There are many different ways to test a child’s hearing, such as letting them sleep! Since infants aren’t able to raise their hands when they hear the beeps, pediatric audiologists use a test called an Auditory Brainstem Response (ABR) to assess your child’s hearing while they sleep.
What Is An ABR?
The Auditory Brainstem Response (ABR) test is a specialized test designed to evaluate the auditory system, beginning from the outer ear and up to the level of the brainstem. Although the ABR test is a helpful tool in determining your child’s ability to hear, it is not a hearing evaluation, but rather an objective measure of the auditory system’s response to sound. The test uses a special computer to measure the way your child’s hearing nerve responds to different sounds, such as a click or various pitches of tone bursts.
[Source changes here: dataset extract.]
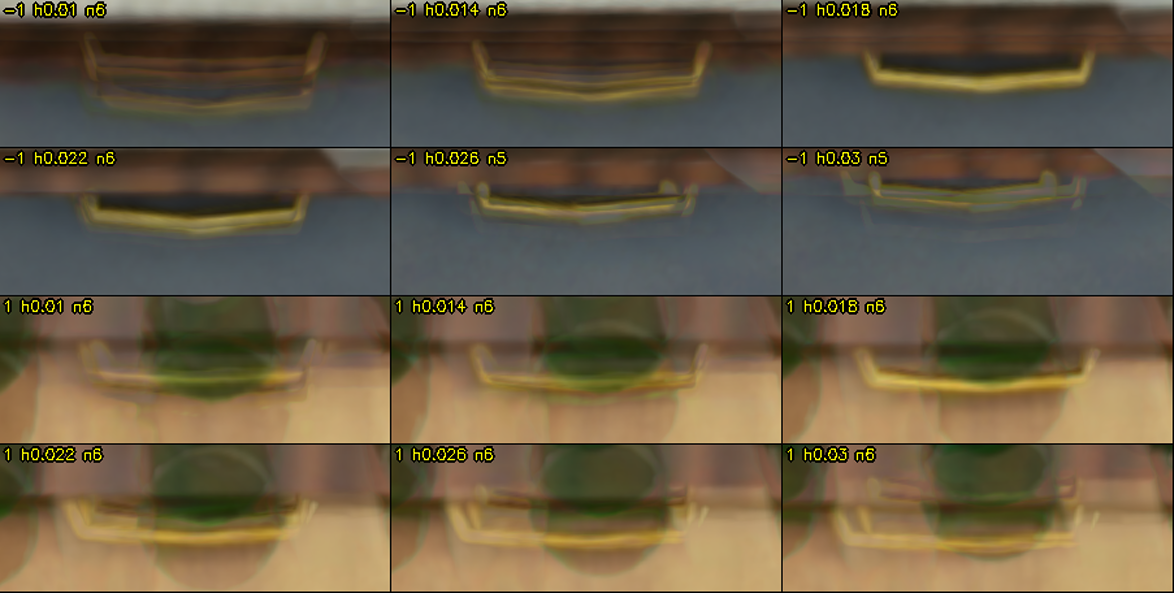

Four small stickers, known as electrodes, will be placed on your child’s head and behind their ears and then connected to a computer. As sounds are made through tiny earphones, the electrodes measure how your child’s hearing nerves respond to them. An ABR test is safe and painless.
ABRs are recommended when a baby fails their newborn hearing screening test given at the hospital shortly after birth to confirm or rule out hearing loss. Generally, ABRs are also used with children who are unable to complete conventional hearing tests in a sound booth because the child might be too young, have limited attention, are unable to understand testing procedures, or have medical involvement or developmental delays that makes sitting still and responding to sounds difficult.
How Is The ABR Completed?
Our pediatric audiologists will first need to clean part of your child’s forehead and behind their ears. This will be done using either an exfoliating paste or a small exfoliating pad. Small electrode stickers will be placed on these clean areas. Designed to pick up on the auditory system’s response to sounds, the electrodes will cause no pain or discomfort to your child. These electrodes can also pick up on muscle movement, which is why your child must be asleep to complete this test. If your child is awake and moving during the test, the results will not be reliable.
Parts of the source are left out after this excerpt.